让这两种对立的力量彼此融合而非互相冲撞的,是摄影师罗伯特·约曼为其笼罩上了柔和、明亮、由冷至暖的光线。亚当·斯托克豪森的美术设计从爱德蒙·古尔丁(Edmund Goulding)的《大饭店》中汲取了大量灵感,亦参考了其他 20世纪三四十年代经典电影,如恩斯特·刘别谦的《天堂里的烦恼》和《街角的商店》,鲁本·马穆利安(Rouben Mamoulian)的《公主艳史》、阿尔弗雷德·希区柯克的《贵妇失踪记》和《三十九级台阶》。而约曼却极少采纳这些影片中方向性强烈、阴影清晰的照明风格。在安德森的世界中占据支配地位的是色彩,而非黑白色调。
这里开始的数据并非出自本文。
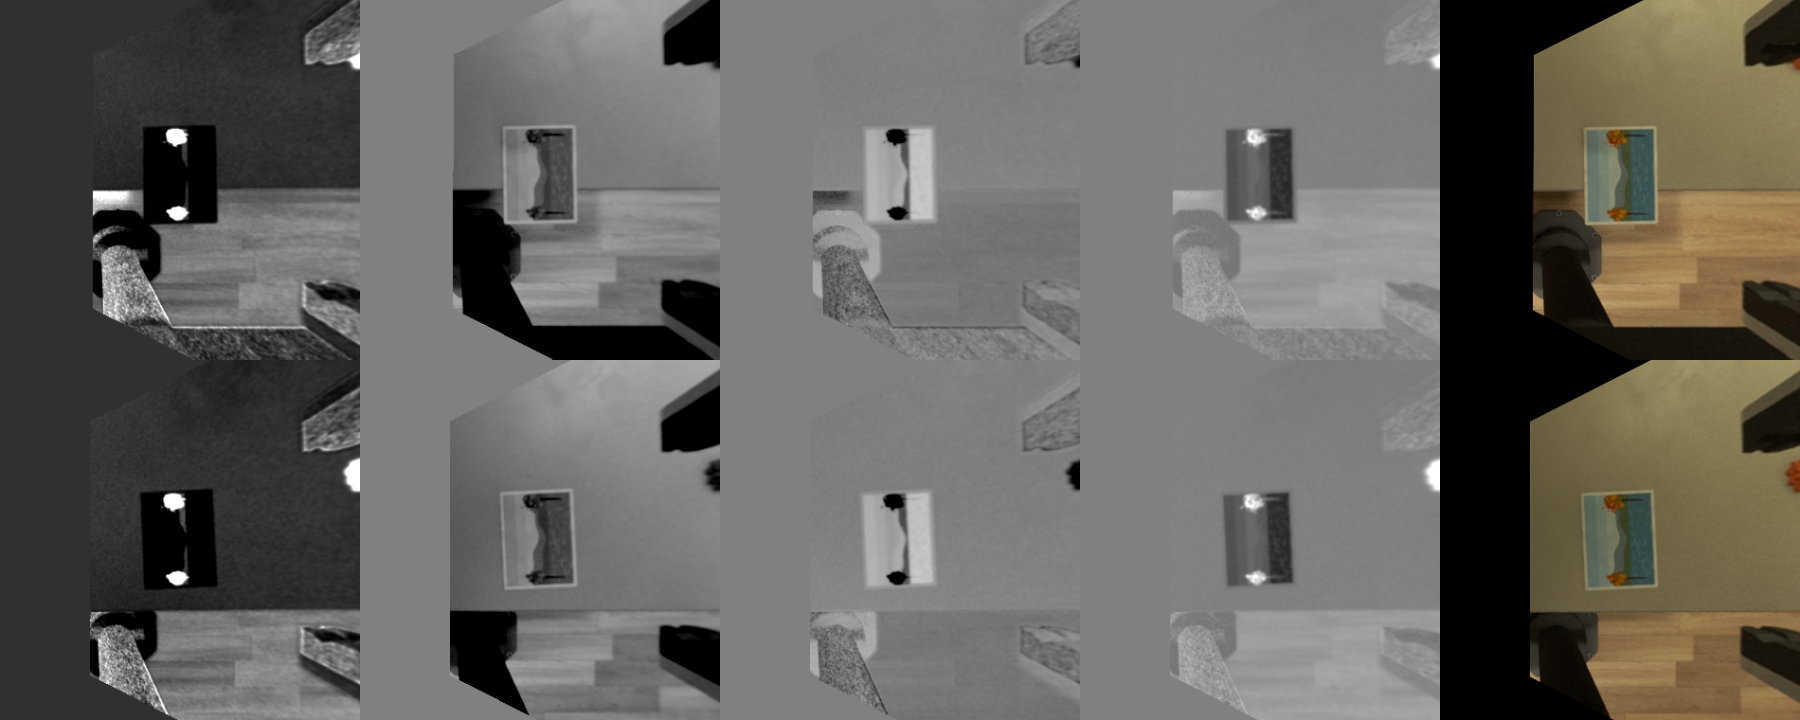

单说色彩,安德森片中全彩的 20 世纪初也有一种怀旧色彩,但这怀旧感更贴近真正在那个年代生活过的人的记忆,而非仅仅通过黑白电影对世界大战产生浪漫想象的那种怀旧。柔和而明亮的光,打美人光(glamour lighting)时也常用到,它们从灯罩中流泻而出,或者经过奶油色的墙壁反射。这是浪漫现实主义,由韦斯·安德森的两个主要影响来源——弗朗索瓦·特吕弗与路易·马勒通过新浪潮摄影师亨利·德卡(Henri Decaë)和拉乌尔·库塔尔(Raoul Coutard)的镜头带上银幕。光线诱导我们将环境视作角色的延伸,也有自己古怪的性格。
布达佩斯大饭店(取景地实际上是一座百货商店)1932 年的外观是一座粉彩色系的新艺术风格异想世界,首席礼宾员兼贵妇陪伴者古斯塔夫先生对这种风格有着深深的眷恋,但早在他入行成为礼宾男孩时起,这风格已经过时了。20世纪30年代,现代主义遍地开花,却没有得到古斯塔夫的丝毫关注。我们目之所及的大饭店仍然维持着他青年时代的样貌,是他长久以来借以获取优越感的玩具箱。这个空间为他的市井、精致、玩世不恭和崇高理想铺设了一座宏伟的舞台。大饭店所有外景都是西蒙·怀斯(Simon Weisse)按照 1∶18 的比例制作的微缩模型,如此看来也顺理成章。